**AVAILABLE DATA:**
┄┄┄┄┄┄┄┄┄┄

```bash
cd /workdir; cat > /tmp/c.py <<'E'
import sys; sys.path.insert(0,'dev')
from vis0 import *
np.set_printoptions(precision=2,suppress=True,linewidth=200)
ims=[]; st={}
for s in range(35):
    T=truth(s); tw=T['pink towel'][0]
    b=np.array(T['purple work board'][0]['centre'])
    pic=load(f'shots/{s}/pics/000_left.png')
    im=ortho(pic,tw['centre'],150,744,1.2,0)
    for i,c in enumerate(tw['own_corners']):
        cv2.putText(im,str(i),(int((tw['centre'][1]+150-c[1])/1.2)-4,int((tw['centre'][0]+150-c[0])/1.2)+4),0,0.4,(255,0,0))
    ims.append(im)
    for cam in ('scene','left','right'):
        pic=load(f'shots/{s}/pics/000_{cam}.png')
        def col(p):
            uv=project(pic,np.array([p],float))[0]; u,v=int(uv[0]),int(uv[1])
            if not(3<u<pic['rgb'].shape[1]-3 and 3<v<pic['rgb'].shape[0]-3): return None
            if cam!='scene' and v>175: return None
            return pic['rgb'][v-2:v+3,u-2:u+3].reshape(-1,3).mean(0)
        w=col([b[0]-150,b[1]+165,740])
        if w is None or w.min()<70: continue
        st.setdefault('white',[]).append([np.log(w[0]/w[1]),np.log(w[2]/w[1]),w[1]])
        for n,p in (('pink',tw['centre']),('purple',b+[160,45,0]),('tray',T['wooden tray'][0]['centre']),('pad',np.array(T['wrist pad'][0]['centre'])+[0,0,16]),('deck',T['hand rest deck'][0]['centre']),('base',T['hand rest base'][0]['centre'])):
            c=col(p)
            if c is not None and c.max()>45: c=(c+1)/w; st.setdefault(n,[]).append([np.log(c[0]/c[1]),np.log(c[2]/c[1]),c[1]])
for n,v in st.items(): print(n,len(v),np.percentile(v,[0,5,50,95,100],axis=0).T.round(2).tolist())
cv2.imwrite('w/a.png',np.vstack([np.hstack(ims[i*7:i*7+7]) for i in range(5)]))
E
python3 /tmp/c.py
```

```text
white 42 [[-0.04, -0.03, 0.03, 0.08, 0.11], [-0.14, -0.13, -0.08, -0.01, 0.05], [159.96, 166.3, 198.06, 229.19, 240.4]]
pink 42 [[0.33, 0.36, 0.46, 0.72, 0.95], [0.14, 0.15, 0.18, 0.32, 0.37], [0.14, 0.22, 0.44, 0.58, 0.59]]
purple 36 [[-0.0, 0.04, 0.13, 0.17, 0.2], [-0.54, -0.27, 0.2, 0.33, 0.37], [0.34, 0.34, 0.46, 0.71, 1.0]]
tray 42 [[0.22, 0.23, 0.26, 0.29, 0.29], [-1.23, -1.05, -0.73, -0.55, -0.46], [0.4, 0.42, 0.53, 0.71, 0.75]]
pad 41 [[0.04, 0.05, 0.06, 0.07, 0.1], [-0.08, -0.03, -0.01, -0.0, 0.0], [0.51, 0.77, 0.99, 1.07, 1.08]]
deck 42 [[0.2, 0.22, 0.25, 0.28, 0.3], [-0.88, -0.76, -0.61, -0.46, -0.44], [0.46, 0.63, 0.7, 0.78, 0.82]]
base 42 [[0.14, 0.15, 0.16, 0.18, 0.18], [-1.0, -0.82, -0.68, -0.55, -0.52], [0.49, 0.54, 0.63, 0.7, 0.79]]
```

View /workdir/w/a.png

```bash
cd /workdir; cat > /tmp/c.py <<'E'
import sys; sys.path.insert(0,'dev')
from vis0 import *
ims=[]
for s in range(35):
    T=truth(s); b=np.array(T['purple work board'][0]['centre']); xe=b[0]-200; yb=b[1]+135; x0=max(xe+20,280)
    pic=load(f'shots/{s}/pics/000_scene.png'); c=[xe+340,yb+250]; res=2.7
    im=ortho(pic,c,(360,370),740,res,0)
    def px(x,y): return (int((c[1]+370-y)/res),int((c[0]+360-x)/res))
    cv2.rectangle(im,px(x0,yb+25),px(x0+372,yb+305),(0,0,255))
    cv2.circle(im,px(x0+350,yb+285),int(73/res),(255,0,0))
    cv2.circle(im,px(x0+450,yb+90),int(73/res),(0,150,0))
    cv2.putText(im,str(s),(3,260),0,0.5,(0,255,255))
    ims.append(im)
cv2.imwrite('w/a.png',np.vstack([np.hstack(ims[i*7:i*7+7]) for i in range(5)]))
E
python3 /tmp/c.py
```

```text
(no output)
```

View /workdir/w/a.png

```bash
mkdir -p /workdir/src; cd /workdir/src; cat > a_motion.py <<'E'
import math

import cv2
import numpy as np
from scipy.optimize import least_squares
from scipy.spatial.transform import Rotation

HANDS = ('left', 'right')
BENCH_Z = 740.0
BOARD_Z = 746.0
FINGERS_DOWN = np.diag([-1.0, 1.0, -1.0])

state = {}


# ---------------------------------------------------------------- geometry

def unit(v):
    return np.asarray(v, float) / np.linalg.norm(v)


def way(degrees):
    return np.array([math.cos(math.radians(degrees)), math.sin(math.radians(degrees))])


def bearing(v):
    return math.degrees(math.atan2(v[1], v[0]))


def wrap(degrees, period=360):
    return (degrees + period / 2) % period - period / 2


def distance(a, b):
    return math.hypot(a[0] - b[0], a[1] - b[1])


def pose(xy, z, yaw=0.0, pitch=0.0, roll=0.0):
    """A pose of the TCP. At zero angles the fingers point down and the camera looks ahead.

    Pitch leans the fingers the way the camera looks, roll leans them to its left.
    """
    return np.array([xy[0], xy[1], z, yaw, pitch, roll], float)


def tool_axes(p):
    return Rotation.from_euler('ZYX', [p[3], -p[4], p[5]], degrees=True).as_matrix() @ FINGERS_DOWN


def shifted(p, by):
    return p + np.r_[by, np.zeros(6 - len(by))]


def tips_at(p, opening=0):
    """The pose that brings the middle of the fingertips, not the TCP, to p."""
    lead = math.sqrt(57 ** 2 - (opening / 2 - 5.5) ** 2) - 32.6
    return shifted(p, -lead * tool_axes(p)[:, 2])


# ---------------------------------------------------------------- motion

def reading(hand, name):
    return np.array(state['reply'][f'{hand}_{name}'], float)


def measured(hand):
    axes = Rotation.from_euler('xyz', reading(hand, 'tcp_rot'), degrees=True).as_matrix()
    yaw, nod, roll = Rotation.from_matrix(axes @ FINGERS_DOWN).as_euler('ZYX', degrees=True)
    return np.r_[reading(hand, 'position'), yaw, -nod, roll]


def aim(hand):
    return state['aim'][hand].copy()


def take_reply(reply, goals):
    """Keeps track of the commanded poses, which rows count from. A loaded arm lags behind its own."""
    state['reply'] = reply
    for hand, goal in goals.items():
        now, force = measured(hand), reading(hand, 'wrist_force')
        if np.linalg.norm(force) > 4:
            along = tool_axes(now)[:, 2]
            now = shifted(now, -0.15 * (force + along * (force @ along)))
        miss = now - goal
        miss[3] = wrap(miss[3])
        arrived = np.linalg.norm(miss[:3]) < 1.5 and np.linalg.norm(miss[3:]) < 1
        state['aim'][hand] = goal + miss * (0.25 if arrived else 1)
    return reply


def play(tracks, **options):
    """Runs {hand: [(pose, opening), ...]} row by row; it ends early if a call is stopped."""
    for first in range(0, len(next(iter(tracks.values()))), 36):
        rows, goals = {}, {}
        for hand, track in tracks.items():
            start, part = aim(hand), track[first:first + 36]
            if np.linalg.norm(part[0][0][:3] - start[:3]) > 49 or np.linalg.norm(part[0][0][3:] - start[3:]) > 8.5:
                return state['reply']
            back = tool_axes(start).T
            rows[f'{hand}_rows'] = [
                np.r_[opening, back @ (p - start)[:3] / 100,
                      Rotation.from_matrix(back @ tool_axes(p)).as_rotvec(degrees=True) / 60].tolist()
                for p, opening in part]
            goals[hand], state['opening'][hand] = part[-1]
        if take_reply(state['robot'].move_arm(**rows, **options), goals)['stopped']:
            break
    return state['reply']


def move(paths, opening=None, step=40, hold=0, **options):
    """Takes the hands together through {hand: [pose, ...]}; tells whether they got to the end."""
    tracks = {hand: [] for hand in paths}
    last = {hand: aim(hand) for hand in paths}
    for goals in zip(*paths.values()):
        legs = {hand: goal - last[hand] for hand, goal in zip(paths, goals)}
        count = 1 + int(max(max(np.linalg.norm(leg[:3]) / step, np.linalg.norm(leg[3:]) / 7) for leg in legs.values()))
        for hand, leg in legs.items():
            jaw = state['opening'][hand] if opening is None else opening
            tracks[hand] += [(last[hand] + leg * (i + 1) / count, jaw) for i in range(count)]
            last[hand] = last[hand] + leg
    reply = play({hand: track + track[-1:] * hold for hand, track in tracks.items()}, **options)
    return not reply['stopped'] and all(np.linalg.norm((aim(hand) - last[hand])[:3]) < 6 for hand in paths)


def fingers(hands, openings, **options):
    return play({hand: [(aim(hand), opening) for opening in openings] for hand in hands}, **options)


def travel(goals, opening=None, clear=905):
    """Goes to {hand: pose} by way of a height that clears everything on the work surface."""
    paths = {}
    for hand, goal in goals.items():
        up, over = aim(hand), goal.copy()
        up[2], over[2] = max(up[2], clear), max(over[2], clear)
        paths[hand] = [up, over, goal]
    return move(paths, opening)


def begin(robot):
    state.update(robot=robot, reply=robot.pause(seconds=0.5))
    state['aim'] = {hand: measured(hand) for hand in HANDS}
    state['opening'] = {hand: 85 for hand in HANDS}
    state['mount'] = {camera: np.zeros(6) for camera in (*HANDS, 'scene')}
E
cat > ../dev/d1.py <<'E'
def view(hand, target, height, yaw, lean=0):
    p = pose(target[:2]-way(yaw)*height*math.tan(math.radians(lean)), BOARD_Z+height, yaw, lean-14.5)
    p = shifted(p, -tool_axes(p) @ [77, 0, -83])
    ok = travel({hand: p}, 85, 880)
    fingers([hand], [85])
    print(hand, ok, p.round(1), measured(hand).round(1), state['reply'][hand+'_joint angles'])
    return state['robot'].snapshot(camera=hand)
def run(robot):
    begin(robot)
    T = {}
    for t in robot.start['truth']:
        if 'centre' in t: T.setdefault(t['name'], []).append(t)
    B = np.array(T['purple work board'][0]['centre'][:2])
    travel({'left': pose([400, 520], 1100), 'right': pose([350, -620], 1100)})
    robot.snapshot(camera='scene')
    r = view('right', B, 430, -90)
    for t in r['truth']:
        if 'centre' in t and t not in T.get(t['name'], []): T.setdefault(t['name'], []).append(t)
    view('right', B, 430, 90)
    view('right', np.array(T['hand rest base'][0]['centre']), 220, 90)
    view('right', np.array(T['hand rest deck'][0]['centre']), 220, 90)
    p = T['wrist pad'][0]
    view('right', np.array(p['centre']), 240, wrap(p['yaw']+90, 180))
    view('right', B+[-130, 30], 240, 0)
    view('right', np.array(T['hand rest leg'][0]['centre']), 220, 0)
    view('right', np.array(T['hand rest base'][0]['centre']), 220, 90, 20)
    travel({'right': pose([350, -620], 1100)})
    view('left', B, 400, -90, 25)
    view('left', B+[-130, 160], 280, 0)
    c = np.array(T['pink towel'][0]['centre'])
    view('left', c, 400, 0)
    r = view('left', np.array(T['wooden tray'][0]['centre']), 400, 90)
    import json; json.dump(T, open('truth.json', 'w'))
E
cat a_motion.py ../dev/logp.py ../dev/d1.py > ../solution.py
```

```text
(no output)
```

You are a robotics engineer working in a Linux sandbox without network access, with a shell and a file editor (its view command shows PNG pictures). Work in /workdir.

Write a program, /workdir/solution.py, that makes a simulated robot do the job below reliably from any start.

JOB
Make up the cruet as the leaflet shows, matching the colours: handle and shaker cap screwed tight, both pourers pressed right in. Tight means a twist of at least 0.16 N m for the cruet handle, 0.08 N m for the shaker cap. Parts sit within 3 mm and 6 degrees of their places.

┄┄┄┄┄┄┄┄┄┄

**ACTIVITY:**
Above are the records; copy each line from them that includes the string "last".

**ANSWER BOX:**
    last = {hand: aim(hand) for hand in paths}
        legs = {hand: goal - last[hand] for hand, goal in zip(paths, goals)}
            tracks[hand] += [(last[hand] + leg * (i + 1) / count, jaw) for i in range(count)]
            last[hand] = last[hand] + leg
    return not reply['stopped'] and all(np.linalg.norm((aim(hand) - last[hand])[:3]) < 6 for hand in paths)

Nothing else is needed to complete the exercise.